Iced Pudding

Ingredients: One and one-half pints of custard, composed of the yolks of four eggs, a pint of boiled milk, four table spoonfuls of sugar, a flavoring of vanilla, eight ounces of fruits, consisting of equal parts of dried cherries, pine-apple, dried pears, or apricots, all cut into very small squares. These fruits may be selected, or perhaps it would be more convenient to purchase half a pound of the French preserved dried fruits; or add one ounce of candied citron sliced, two ounces of currants, two ounces of stoned and chopped raisins, and half a pint of cream whipped.

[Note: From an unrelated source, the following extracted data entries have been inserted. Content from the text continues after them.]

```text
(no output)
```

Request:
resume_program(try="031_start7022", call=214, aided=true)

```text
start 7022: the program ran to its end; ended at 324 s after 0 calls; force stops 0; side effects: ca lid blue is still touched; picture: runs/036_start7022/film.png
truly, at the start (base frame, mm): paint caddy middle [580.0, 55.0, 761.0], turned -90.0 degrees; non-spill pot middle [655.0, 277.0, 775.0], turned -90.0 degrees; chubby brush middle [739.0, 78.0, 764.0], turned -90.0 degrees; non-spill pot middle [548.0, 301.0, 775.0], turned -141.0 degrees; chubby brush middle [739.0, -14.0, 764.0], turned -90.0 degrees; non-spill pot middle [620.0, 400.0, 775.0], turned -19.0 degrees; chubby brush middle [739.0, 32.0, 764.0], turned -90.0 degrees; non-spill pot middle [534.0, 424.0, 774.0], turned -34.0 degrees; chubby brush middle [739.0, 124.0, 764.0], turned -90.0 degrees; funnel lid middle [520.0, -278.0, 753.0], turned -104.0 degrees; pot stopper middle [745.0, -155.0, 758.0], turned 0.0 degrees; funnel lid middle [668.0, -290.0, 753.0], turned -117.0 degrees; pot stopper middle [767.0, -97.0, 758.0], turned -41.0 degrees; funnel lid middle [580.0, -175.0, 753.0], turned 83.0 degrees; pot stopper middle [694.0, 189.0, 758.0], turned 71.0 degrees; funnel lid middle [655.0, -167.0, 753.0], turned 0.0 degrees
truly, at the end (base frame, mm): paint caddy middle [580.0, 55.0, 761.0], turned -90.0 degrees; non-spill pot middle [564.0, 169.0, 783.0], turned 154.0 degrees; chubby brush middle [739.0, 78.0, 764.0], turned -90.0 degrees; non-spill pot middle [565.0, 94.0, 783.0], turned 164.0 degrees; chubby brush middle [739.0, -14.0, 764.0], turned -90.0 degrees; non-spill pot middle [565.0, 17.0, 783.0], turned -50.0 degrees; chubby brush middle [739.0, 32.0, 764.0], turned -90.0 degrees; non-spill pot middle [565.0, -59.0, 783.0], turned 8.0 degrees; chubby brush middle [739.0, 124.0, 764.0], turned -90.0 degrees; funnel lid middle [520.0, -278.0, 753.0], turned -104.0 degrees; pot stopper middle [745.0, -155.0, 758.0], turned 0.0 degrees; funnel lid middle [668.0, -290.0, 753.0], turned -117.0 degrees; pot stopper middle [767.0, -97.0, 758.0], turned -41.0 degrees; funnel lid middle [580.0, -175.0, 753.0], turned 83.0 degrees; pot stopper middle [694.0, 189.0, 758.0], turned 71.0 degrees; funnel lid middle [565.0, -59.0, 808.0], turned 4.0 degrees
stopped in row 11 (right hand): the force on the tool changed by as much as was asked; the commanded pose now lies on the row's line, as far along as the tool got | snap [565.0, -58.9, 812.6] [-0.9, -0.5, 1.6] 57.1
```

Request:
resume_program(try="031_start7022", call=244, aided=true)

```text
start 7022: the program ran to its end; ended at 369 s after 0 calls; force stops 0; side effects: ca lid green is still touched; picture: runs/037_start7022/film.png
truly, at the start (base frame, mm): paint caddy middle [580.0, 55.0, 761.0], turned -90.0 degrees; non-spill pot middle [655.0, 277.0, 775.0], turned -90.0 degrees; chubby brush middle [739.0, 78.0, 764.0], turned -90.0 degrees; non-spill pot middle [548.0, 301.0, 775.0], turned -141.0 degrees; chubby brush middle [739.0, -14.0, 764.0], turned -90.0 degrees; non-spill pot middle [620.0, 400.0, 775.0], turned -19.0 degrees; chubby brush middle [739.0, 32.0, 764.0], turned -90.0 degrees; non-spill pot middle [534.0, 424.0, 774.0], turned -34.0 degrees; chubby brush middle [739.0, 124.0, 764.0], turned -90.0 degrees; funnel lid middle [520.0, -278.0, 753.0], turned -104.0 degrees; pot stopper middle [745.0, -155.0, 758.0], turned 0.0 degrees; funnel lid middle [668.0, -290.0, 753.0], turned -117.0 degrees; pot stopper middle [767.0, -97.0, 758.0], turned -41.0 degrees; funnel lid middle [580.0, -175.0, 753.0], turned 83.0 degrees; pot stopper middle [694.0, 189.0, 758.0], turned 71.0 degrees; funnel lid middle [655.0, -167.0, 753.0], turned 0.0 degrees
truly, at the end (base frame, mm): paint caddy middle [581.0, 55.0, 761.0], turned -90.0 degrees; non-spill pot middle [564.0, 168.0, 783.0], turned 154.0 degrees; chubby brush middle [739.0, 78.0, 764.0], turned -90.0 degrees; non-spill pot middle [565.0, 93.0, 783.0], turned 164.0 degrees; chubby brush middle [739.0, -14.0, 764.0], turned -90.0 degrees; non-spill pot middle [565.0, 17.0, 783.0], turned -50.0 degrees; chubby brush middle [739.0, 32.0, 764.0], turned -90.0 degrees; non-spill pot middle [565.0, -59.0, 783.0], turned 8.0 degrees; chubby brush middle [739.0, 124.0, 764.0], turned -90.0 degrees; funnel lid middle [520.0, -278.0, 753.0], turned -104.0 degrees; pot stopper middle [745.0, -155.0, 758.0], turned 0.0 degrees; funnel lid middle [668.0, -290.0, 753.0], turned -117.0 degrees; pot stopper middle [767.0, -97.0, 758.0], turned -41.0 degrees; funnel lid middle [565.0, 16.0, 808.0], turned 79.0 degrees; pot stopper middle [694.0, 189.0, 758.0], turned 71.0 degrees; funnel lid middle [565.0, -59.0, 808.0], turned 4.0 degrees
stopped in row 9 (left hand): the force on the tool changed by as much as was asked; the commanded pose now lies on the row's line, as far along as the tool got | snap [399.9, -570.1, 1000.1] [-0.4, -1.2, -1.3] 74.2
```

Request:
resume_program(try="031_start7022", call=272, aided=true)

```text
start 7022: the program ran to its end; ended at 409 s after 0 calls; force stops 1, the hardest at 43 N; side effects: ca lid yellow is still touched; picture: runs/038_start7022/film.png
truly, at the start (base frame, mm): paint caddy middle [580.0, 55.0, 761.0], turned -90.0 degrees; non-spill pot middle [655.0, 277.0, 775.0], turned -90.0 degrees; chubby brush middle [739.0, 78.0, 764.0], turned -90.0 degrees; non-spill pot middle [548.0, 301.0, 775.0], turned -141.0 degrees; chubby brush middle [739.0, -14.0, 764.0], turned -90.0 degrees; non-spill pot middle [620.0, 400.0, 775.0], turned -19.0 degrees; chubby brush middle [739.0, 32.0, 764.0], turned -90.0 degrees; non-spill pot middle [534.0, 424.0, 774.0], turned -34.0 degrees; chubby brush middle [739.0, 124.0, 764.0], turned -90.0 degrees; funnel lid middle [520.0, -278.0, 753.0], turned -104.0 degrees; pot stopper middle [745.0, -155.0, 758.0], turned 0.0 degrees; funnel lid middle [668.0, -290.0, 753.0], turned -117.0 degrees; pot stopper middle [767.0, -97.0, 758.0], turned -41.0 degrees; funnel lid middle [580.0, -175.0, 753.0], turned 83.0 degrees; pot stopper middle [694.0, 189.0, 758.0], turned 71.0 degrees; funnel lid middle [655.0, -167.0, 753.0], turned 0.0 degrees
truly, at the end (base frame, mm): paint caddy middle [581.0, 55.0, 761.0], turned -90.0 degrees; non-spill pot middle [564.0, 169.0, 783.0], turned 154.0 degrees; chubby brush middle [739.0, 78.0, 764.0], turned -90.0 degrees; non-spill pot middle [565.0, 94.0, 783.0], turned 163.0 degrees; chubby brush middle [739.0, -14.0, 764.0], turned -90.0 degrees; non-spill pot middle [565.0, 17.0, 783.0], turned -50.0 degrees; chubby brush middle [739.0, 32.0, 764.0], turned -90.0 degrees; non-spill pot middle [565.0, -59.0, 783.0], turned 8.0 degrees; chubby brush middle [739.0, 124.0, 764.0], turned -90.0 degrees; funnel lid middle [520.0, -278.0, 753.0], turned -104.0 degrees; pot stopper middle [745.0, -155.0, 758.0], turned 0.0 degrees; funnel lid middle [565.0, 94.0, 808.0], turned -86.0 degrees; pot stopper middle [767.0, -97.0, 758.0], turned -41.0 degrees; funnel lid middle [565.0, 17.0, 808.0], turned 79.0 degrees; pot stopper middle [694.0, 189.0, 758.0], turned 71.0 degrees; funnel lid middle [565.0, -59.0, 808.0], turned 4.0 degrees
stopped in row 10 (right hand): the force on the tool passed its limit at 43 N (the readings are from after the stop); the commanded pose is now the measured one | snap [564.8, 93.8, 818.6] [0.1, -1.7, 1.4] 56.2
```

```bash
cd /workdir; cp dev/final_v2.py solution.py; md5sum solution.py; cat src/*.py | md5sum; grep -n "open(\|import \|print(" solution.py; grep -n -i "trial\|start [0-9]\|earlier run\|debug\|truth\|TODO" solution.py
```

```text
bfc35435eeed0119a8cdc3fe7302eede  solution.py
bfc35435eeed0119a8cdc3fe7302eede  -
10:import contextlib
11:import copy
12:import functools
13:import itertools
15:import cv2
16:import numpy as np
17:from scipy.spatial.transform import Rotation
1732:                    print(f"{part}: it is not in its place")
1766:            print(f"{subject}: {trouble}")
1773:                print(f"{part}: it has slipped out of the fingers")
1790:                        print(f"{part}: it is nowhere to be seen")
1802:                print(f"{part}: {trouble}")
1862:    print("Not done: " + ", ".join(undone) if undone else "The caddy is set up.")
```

Freeze the custard in the usual manner, then mix in the fruits and whipped cream. A gill of maraschino is an improvement to this pudding, but may be omitted. If added, it should be at the same time with the fruit. Put into a mold, and place it on ice and salt. Serve whipped cream around it.

Tutti Frutti

When a rich vanilla cream is partly frozen, candied cherries. English currants, chopped raisins, chopped citron, or any other candied fruits chopped rather fine, are added; add about the same quantity of fruit as there is of ice cream. Mold and imbed in ice and salt. It may be served surrounded with a whipped cream.

Fresh Peaches Half Frozen

An exceedingly nice dish for breakfast, lunch, or tea may be made of quarters of large fresh peaches, half frozen, and then sprinkled with granulated sugar.

Peaches And Cream Frozen

Peel and quarter the fresh peaches; mix them with sugar and cream to taste. Arrange some of the quarters of the peaches tastefully in the bottom of a basin, or charlotte mold, then fill, and freeze the mass solid, without stirring. Turn it out to serve.

Lemon Ice

Boil three pints of water and one quart of loaf-sugar until reduced to nearly one quart of liquid, skimming it when necessary. When cold, add the juice of seven lemons, and the thin-sliced yellow part of the rind of four of them. Let it infuse an hour. Strain it into the freezer without pressing. When beginning to set in the freezer, stir in lightly and well the beaten whites of four eggs. Put into a mold, and return it to a fresh relay of salt and ice. Or it may be frozen and served in the lemon-skins. A neat slice is taken off the top of the lemon. The juice, etc., is carefully removed. When the preparation is set in the freezer, the skins are filled, the tops fitted over, and all imbedded in the ice. I once saw at one of Del-monico's dinners a course of these lemons (one for each person) filled with Roman punch.

Currant Ice

Boil one quart of water and a pound of sugar until reduced about a pint - i. e., until a pint of water has boiled away; skim it, take it off the fire, and add a pint of currant-juice; when partly frozen, stir in the beaten whites of four eggs. Mold, and freeze again. A good ice for fever patients.